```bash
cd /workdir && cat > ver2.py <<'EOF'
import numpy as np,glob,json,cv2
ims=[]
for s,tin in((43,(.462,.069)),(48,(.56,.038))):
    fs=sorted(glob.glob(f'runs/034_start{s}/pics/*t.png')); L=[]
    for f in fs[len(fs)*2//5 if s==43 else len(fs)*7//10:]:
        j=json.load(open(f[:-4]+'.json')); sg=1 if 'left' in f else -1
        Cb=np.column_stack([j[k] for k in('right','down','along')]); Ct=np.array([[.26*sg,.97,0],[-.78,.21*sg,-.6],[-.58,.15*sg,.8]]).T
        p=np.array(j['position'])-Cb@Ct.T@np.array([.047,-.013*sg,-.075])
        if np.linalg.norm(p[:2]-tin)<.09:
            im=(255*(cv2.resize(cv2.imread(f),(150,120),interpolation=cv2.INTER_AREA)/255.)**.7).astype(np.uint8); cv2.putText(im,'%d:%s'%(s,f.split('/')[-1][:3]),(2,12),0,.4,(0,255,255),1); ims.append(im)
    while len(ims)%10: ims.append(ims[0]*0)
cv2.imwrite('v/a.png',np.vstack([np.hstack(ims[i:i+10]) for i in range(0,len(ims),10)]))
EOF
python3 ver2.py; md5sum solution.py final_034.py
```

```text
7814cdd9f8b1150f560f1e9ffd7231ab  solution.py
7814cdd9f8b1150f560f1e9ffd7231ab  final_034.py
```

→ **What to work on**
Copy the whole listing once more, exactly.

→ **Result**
```bash
cd /workdir && cat > ver2.py <<'EOF'
import numpy as np,glob,json,cv2
ims=[]
for s,tin in((43,(.462,.069)),(48,(.56,.038))):
    fs=sorted(glob.glob(f'runs/034_start{s}/pics/*t.png')); L=[]
    for f in fs[len(fs)*2//5 if s==43 else len(fs)*7//10:]:
        j=json.load(open(f[:-4]+'.json')); sg=1 if 'left' in f else -1
        Cb=np.column_stack([j[k] for k in('right','down','along')]); Ct=np.array([[.26*sg,.97,0],[-.78,.21*sg,-.6],[-.58,.15*sg,.8]]).T
        p=np.array(j['position'])-Cb@Ct.T@np.array([.047,-.013*sg,-.075])
        if np.linalg.norm(p[:2]-tin)<.09:
            im=(255*(cv2.resize(cv2.imread(f),(150,120),interpolation=cv2.INTER_AREA)/255.)**.7).astype(np.uint8); cv2.putText(im,'%d:%s'%(s,f.split('/')[-1][:3]),(2,12),0,.4,(0,255,255),1); ims.append(im)
    while len(ims)%10: ims.append(ims[0]*0)
cv2.imwrite('v/a.png',np.vstack([np.hstack(ims[i:i+10]) for i in range(0,len(ims),10)]))
EOF
python3 ver2.py; md5sum solution.py final_034.py
```

```text
7814cdd9f8b1150f560f1e9ffd7231ab  solution.py
7814cdd9f8b1150f560f1e9ffd7231ab  final_034.py
```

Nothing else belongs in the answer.